На берегу Семен Красильников советовался с товарищами, — куда теперь идти? Думали так и этак и сговорились идти на Астрахань, на Волгу, где, слышно, Шахов формирует речной военный флот для борьбы с белогвардейцами.
По горным тропам и бездорожью, преследуемая по пятам, окруженная повально восставшими станичниками, таманская армия под командой Кожуха пробивалась кружным путем на верховья Кубани.
Путь лежал через Новороссийск, занятый после гибели флота немцами. Колонны таманцев подошли неожиданно, — войска с песнями проходили через город. Немецкий гарнизон, не понимая их намерений, бросился на суда и обстрелял морскими орудиями заднюю колонну и заодно наседавших на хвост ее пьяных и озверевших станичников.
Из предосторожности немцы покинули город, и он, когда Кожух, отбиваясь, ушел, был занят казаками и затем регулярными войсками белых. Город был отдан на поток и разорение.
Матросов, красноармейцев и просто жителей поплоше без суда вешали на телеграфных столбах. Ломовые извозчики свезли в те дни три тысячи трупов в море. Новороссийск стал белым портом.
По голодному побережью таманская армия, отягощенная обозами пятнадцати тысяч беженцев, дошла до Туапсе и оттуда круто свернула на восток. Деникинцы гнались по пятам, впереди все ущелья и высоты были заняты повстанцами. Каждый день разворачивался в тяжелый бой. Истекая кровью, огрызаясь, умирая от голода, армия сползала в ущелья, взбиралась на крутые холмы, таяла и шла, пробивая лбом дорогу.
Однажды к Кожуху привели отпущенного генералом Покровским пленного красноармейца с письмом, написанным с военной простотой:
...«Ты, мерзавец, опозорил всех офицеров русской армии и флота тем, что решился вступить в ряды большевиков, воров и босяков; имей в виду, что тебе и твоим босякам пришел конец. Мы тебя, мерзавца, взяли в цепкие руки и ни в коем случае не выпустим.

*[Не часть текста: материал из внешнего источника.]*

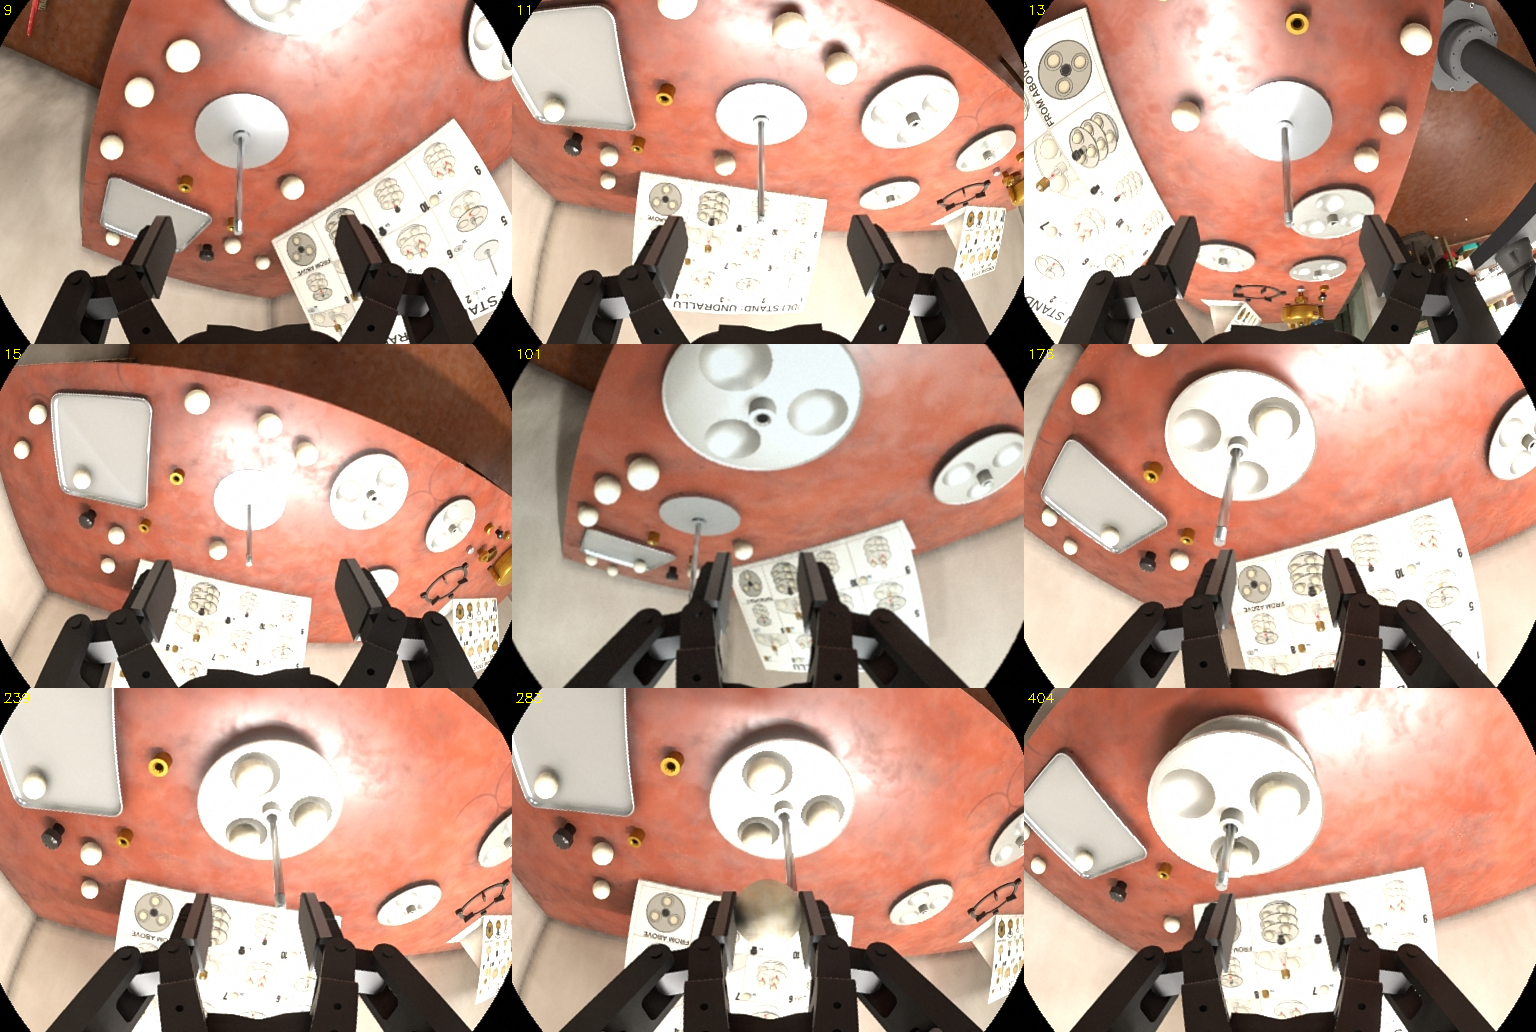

Если хочешь пощады, то есть за свой поступок отделаться арестантскими ротами, тогда я приказываю тебе исполнить мой приказ: сегодня же сложить все оружие, а банду, разоруженную, отвести на расстояние четырех-пяти верст западнее станицы Белореченской. Когда это будет выполнено, немедленно сообщи мне на четвертую железнодорожную будку…»
Кожух, читая это письмо, пил чай из консервной банки. Он посмотрел на босого, в распоясанной рубашке, красноармейца, уныло стоявшего перед ним.
«Говнюк ты, братец, — сказал ему Кожух, — как же ты мне передаешь такие письма? Уйди в свою часть…»
И в эту же ночь Кожух нанес генералу Покровскому страшный удар, опрокинул и гнал конницей его части. Прорвался на Белореченскую и вышел из окружения. К концу сентября таманская армия появилась под Армавиром, занятым деникинцами, взяла его штурмом и в станице Невинномысской соединилась с остатками армии Сорокина.